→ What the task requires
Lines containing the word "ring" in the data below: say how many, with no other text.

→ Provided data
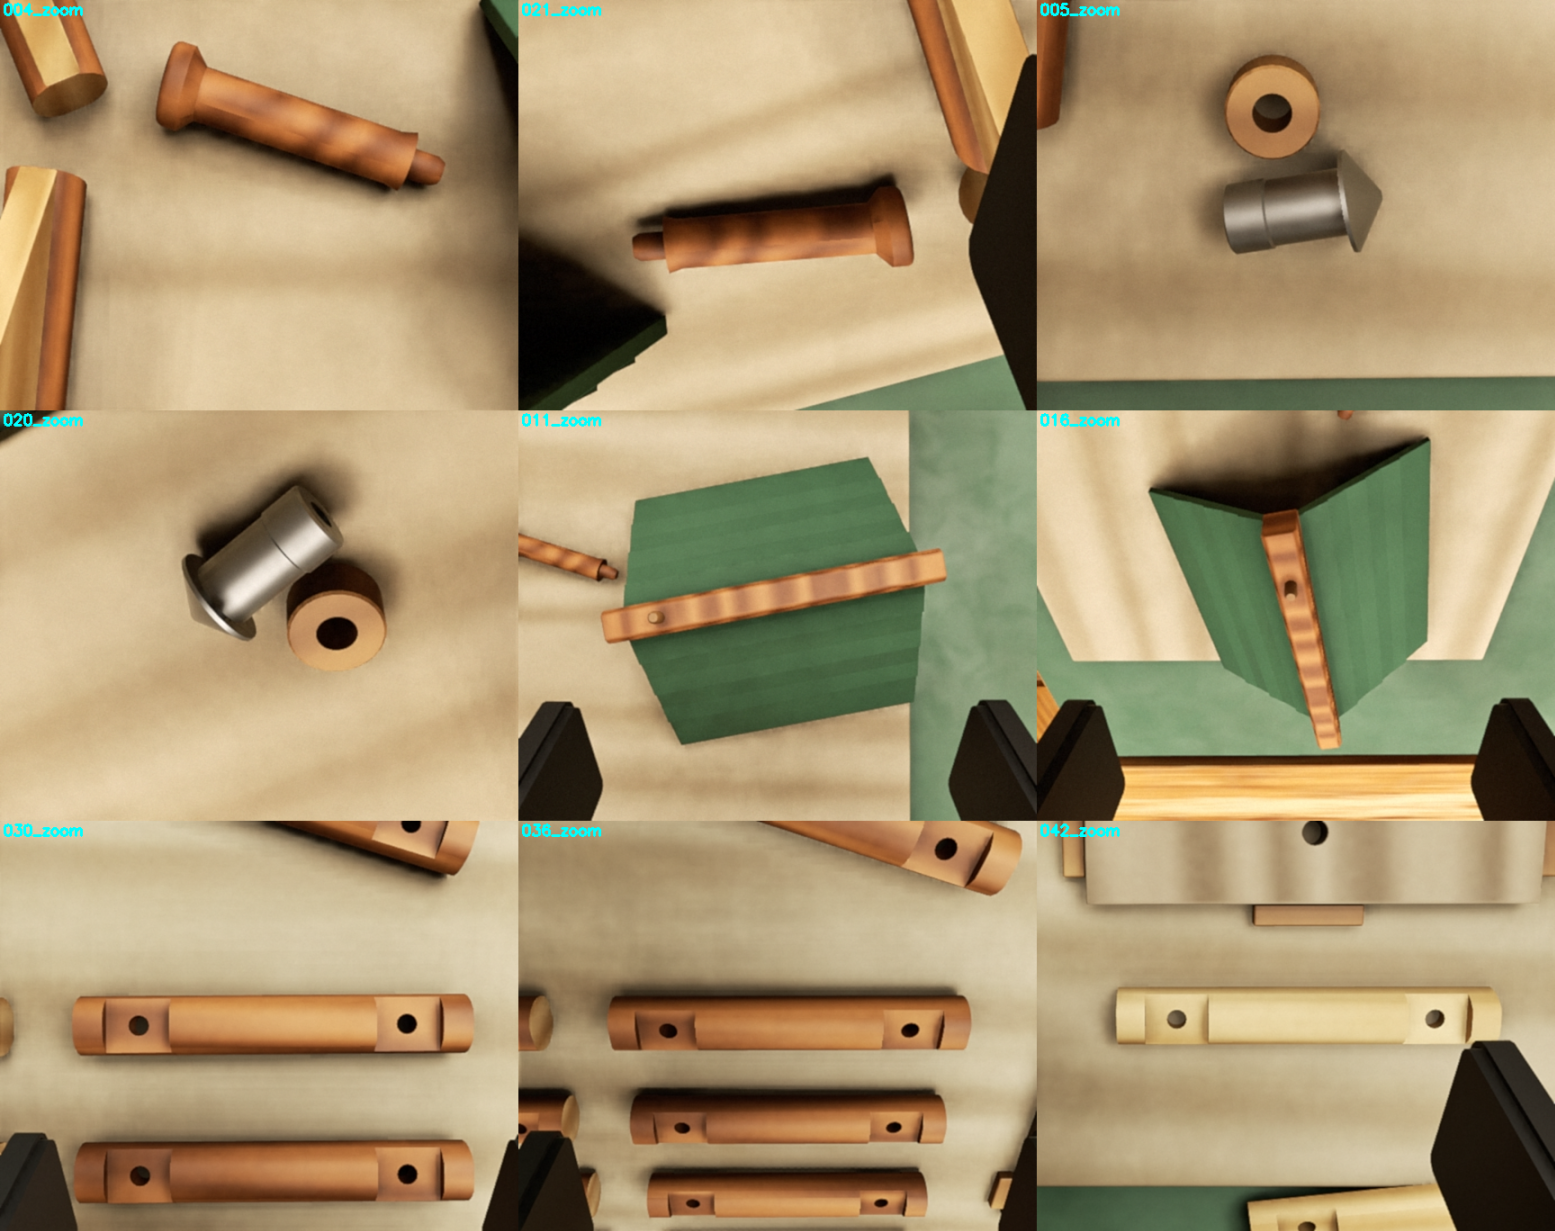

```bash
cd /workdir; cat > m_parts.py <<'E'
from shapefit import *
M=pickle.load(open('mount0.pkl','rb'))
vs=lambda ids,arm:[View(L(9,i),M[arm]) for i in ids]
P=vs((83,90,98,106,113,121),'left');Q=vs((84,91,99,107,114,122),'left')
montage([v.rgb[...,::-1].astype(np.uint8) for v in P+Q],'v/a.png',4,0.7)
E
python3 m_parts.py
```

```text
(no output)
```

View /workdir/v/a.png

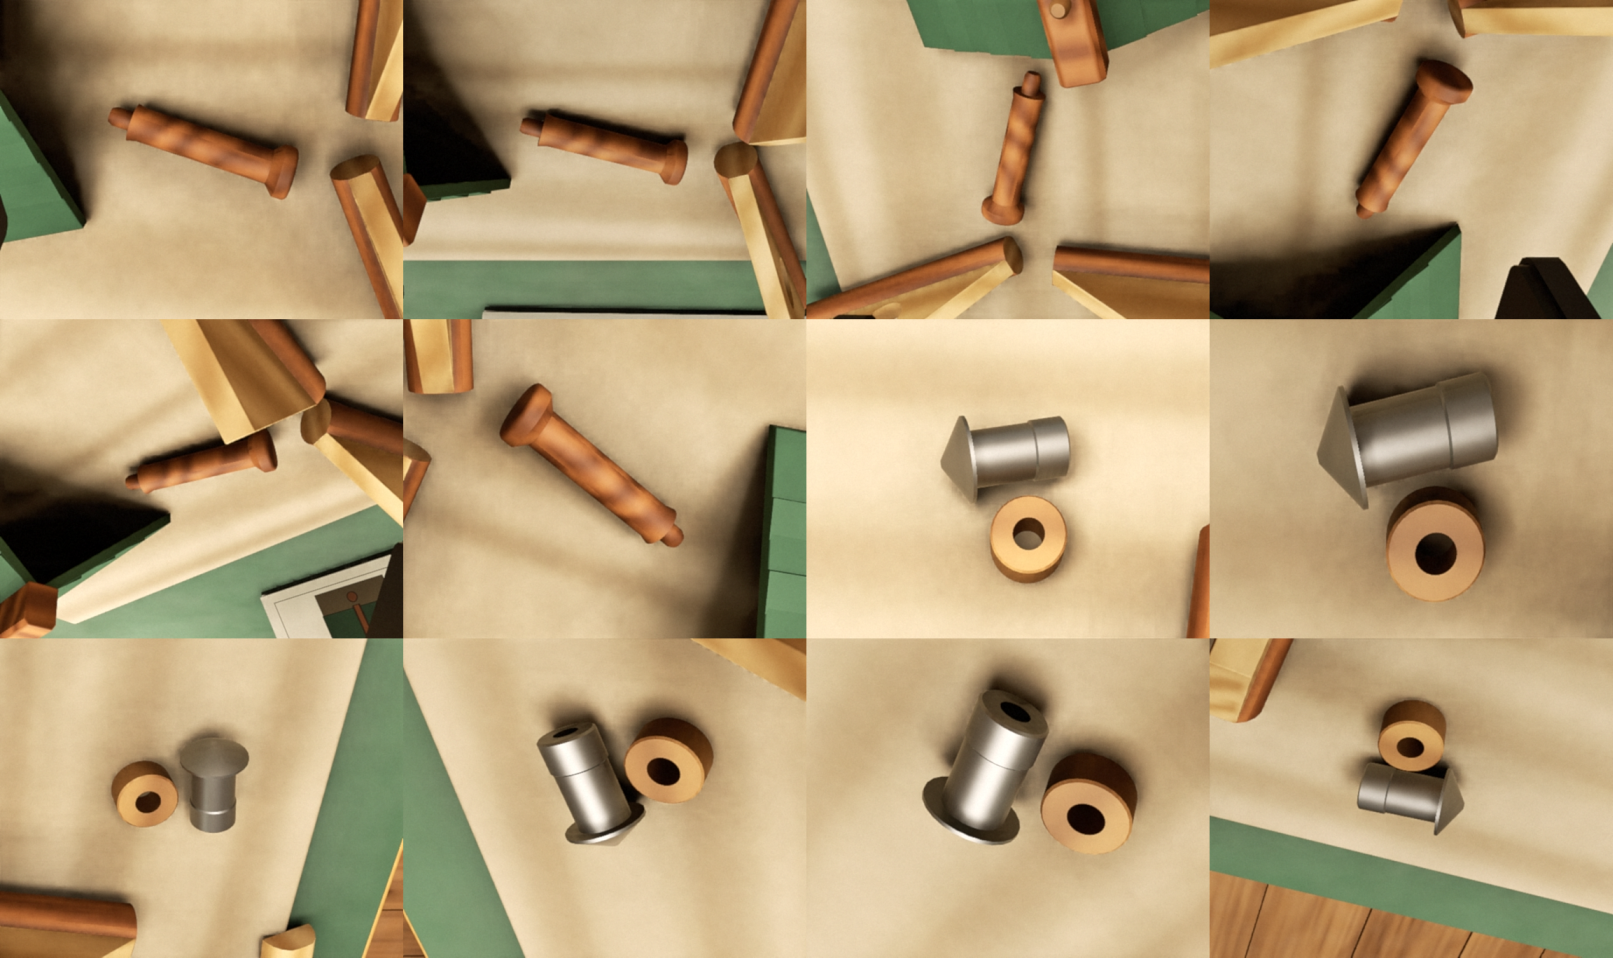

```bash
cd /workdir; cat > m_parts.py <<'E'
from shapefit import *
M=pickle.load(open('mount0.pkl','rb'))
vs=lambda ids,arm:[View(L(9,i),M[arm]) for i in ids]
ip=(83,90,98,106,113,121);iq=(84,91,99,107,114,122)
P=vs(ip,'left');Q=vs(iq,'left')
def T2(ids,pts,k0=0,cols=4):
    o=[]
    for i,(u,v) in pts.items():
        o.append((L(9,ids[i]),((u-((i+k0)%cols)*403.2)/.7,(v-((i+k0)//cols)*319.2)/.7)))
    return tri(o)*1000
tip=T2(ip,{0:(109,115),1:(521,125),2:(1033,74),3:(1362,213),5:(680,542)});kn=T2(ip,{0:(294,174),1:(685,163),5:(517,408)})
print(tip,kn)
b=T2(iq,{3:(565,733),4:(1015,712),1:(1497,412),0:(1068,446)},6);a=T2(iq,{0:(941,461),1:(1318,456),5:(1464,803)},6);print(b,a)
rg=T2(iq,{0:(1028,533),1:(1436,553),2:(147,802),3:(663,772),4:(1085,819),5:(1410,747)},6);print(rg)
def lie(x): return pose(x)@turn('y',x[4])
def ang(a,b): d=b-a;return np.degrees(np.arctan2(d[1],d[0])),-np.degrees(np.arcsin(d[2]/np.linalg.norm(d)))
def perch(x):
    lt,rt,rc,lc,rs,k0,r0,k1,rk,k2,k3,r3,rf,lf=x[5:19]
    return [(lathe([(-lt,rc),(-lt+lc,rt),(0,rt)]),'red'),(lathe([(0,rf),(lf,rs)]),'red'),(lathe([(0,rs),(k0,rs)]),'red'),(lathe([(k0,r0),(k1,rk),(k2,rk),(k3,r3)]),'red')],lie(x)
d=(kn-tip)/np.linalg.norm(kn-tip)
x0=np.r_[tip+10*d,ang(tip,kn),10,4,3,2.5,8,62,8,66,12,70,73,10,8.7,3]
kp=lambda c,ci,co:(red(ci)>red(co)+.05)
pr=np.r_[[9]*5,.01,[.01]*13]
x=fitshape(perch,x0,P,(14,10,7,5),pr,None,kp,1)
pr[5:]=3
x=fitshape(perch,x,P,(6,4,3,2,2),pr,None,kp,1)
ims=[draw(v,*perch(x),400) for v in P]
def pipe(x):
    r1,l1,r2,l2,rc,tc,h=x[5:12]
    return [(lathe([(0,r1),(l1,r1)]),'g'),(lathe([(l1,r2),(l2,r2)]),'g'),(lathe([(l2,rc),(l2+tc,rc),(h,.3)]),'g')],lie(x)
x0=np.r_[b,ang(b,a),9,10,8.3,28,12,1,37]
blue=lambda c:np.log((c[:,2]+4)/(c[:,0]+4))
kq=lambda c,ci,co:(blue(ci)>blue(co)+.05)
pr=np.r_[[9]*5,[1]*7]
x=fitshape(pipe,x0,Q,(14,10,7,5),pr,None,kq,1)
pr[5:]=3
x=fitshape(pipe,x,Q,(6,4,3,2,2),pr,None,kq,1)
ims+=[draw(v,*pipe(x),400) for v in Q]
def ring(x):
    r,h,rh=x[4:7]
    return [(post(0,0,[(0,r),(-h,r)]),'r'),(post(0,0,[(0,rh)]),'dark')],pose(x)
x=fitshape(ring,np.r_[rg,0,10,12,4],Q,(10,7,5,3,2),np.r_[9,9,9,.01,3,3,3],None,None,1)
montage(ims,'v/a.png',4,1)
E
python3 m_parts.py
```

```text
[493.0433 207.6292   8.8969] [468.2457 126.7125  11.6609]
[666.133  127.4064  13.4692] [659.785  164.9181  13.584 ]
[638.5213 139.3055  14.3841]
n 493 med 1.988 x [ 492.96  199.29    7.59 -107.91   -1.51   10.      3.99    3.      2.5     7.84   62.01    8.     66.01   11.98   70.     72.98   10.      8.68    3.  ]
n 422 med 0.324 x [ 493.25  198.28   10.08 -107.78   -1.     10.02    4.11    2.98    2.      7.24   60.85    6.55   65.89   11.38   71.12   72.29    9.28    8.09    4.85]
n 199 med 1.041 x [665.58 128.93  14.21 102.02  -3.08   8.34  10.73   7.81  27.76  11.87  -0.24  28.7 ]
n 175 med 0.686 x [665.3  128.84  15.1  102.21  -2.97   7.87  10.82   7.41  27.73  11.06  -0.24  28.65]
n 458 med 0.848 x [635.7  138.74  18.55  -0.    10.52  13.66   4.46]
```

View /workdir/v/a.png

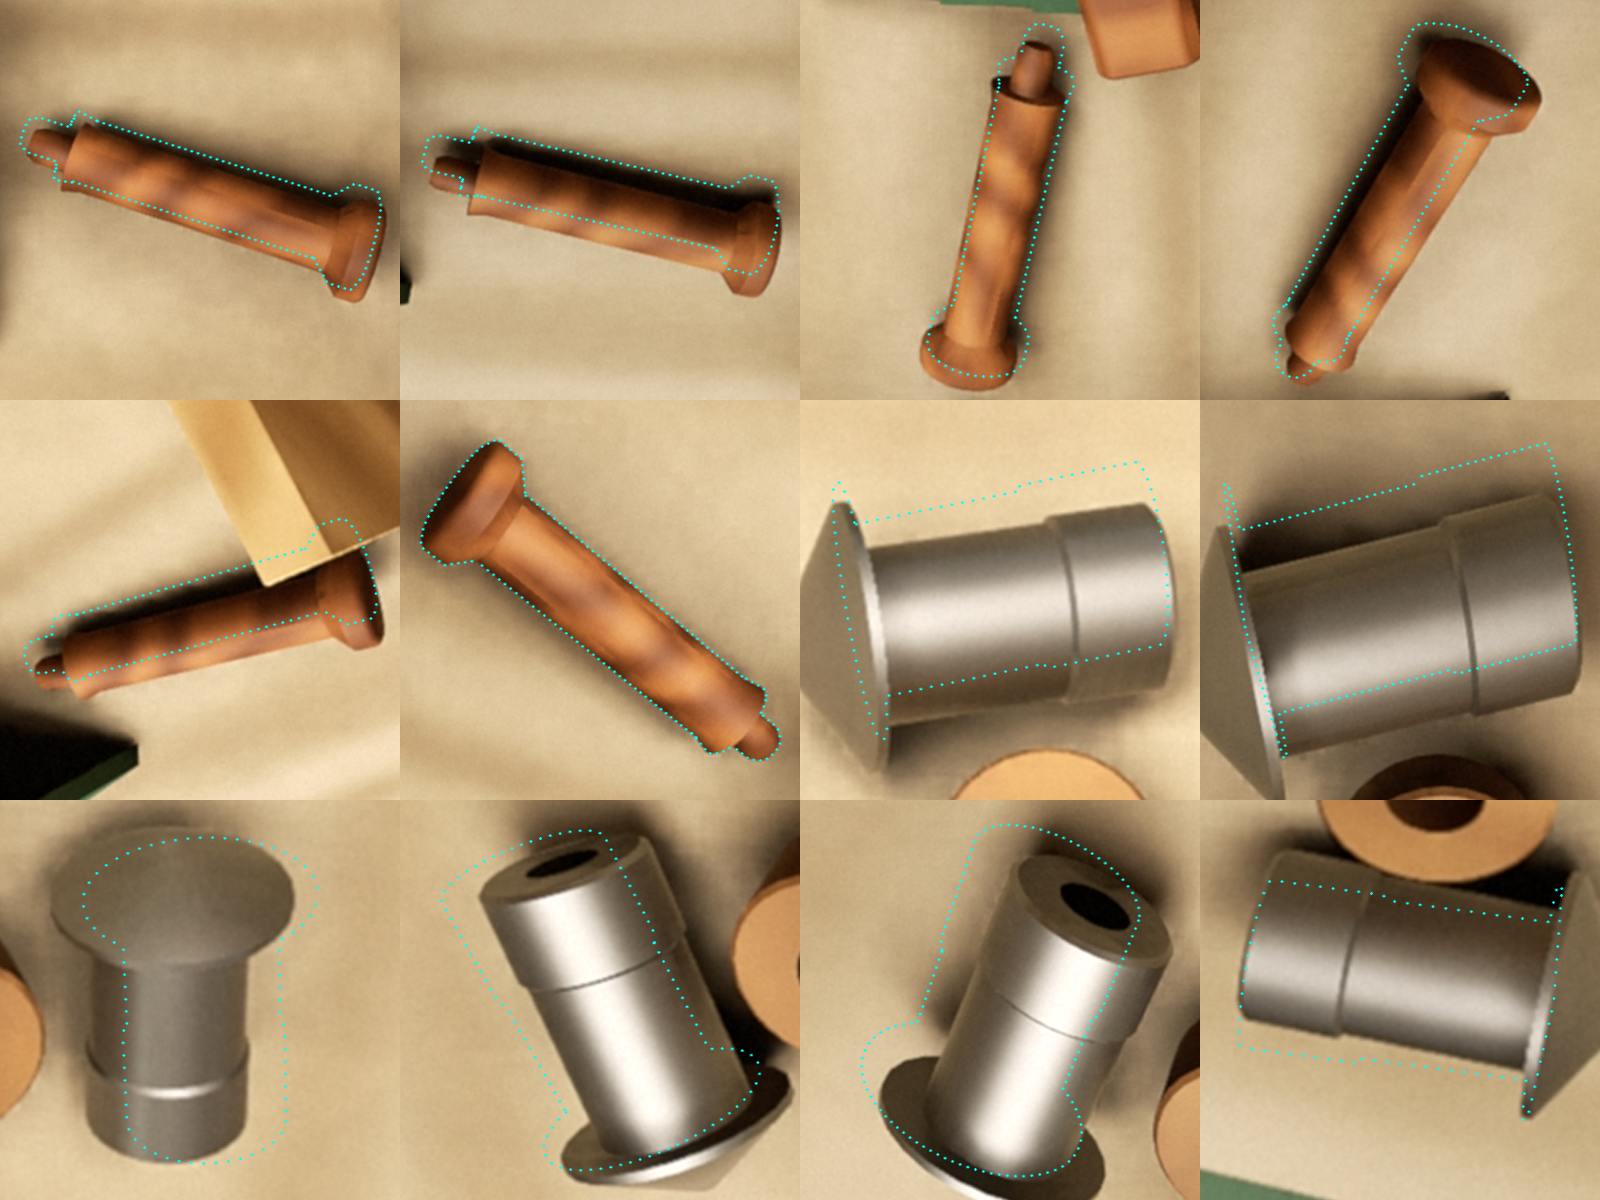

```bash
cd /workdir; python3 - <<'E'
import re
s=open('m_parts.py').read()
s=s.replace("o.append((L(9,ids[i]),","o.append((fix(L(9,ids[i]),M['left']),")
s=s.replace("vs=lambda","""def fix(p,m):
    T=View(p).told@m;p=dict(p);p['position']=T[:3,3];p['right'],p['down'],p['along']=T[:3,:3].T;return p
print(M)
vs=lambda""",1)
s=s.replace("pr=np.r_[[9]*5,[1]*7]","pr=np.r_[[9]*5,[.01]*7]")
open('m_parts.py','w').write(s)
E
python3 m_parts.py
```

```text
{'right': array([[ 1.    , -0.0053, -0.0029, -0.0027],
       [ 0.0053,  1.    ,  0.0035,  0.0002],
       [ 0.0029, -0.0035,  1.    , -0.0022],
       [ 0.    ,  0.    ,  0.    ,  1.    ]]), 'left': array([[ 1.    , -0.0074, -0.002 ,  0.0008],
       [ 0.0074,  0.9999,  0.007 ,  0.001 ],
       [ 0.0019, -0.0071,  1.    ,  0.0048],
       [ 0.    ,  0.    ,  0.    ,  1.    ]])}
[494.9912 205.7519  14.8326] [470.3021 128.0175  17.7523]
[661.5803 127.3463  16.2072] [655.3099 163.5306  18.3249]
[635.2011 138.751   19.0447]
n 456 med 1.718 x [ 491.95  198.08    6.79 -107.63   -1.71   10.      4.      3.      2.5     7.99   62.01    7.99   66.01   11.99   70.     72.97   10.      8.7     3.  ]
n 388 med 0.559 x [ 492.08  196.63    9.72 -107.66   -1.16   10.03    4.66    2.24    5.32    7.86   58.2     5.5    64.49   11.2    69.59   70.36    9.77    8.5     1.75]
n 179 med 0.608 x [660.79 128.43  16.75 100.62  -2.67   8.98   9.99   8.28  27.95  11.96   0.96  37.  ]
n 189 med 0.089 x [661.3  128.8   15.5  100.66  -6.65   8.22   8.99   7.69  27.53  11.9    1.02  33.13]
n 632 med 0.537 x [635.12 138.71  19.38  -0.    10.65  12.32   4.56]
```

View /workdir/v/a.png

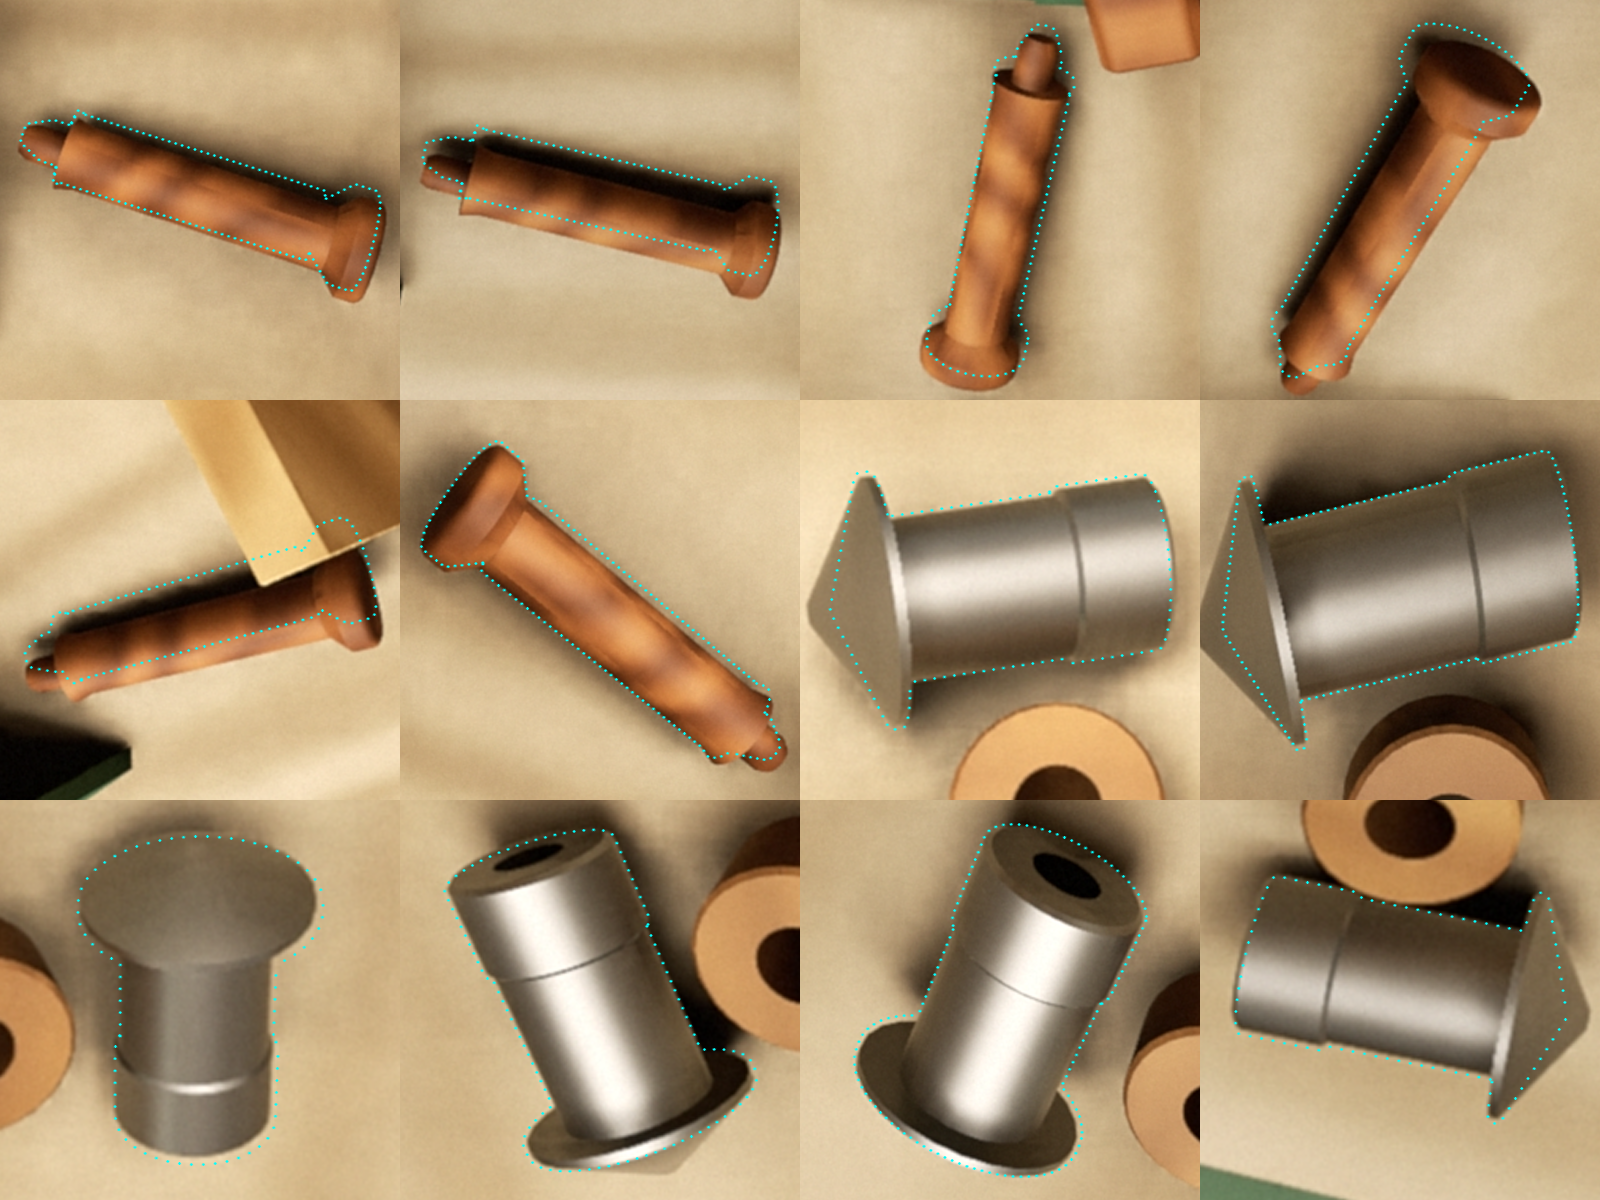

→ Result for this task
2